Analysis
Glencore has characterized the "Liberation Day" and reciprocal U.S. tariffs introduced in April 2025 as a source of significant market volatility and "noise" rather than a material net financial headwind. While the initial introduction of tariffs in early April 2025 caused sharp dislocations across commodity supply chains—with copper prices dipping to a low of approximately $8,500/t and the company's share price hitting a year-to-date low of 230p on April 7—management has stated that these events ultimately presented opportunities for the company's marketing business to capitalize on re-oriented trade flows and regional price arbitrage Transcript 1H-2025.
The company's marketing department successfully navigated the period of heightened uncertainty by maintaining a "risk-off" positioning and avoiding speculative bets on tariff outcomes. CEO Gary Nagle noted that once the tariffs were implemented and the initial volatility settled, the company was able to leverage its global network to route commodities into the most logical and profitable markets. By the end of FY2025, Glencore reported that its marketing EBIT had risen to $2.9B, materially higher than the prior year's comparable performance and reaching the midpoint of its upgraded long-term guidance range, despite the "noise" from U.S. trade policies Transcript FY-2025.

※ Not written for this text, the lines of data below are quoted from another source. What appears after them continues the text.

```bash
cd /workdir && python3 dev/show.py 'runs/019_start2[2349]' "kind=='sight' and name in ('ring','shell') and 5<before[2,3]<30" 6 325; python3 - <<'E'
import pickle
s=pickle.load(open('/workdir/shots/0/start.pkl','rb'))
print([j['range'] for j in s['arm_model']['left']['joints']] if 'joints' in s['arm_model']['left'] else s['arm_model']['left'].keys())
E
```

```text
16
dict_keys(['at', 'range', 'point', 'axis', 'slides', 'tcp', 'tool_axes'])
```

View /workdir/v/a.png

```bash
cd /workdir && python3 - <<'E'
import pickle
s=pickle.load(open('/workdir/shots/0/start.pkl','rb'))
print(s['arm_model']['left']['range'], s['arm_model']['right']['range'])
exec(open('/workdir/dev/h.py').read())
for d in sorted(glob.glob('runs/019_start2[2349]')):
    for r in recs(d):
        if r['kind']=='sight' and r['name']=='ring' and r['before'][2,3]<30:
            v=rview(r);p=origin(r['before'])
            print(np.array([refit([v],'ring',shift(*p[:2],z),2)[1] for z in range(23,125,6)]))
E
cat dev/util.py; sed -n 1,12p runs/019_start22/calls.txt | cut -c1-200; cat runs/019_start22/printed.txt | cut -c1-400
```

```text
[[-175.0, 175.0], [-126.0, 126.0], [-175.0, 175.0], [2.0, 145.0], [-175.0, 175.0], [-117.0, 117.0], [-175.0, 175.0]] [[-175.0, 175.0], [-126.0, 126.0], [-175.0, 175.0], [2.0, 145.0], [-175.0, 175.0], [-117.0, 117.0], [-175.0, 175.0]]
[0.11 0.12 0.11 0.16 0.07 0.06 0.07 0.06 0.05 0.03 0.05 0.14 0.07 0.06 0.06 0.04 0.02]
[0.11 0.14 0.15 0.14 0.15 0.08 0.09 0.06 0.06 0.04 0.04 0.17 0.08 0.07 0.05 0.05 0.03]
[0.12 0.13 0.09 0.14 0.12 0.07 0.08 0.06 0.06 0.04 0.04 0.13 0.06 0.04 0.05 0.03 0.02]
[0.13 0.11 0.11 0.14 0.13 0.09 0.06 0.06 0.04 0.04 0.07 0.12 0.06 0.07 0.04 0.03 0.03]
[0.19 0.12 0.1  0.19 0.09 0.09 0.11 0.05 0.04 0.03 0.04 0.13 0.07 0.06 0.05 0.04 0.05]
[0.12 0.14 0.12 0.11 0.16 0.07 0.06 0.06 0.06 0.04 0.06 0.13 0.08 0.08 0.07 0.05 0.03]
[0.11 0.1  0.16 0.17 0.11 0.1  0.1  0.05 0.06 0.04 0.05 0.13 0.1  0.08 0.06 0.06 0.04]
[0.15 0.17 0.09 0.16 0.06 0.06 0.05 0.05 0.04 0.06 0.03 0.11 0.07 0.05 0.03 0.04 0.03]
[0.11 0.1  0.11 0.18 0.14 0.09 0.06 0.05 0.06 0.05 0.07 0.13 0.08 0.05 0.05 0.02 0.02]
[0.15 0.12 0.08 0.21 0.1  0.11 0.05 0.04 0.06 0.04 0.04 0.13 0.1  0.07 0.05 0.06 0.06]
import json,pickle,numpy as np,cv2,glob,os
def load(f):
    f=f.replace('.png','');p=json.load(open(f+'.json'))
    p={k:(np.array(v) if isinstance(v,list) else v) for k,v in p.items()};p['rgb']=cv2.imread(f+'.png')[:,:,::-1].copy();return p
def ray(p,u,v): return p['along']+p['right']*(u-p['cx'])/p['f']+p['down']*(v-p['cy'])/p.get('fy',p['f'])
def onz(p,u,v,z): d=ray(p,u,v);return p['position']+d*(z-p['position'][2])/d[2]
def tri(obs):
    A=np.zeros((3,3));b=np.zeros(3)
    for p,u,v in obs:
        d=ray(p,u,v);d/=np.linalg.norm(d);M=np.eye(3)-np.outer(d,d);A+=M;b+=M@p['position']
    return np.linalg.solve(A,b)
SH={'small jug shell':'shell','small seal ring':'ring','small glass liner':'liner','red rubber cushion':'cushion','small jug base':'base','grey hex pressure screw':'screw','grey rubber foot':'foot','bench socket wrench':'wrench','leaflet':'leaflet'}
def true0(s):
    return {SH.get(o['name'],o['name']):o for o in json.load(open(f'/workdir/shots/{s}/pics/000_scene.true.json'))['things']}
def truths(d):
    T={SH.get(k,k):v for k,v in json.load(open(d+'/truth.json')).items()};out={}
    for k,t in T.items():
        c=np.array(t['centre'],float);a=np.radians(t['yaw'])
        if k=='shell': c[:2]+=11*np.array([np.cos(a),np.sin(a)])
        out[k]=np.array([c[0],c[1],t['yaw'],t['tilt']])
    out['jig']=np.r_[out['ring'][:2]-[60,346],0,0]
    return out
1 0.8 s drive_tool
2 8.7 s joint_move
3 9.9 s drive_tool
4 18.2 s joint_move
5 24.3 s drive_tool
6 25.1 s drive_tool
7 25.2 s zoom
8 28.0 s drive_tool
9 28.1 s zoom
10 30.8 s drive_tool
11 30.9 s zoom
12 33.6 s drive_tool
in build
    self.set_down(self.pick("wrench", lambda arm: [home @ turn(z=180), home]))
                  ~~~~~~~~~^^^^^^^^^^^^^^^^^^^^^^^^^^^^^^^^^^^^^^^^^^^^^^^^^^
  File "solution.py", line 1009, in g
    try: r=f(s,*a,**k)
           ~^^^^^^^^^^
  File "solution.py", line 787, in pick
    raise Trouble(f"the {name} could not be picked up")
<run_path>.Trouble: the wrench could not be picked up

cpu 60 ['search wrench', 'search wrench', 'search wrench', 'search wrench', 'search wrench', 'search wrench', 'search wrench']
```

In the industrial assets segment, the impact of the tariffs was largely overshadowed by broader commodity price trends and production sequencing. Copper prices, which saw initial volatility in April 2025, recovered strongly to end the year at approximately $12,500/t, driven in part by the same geopolitical drivers that influenced the trade policies. Glencore also noted that uncertainty surrounding U.S. tariffs led to a "front-loading" of Chinese steel production and exports in some sectors, which indirectly supported demand for certain bulks earlier in the year Glencore 2025 Annual Report.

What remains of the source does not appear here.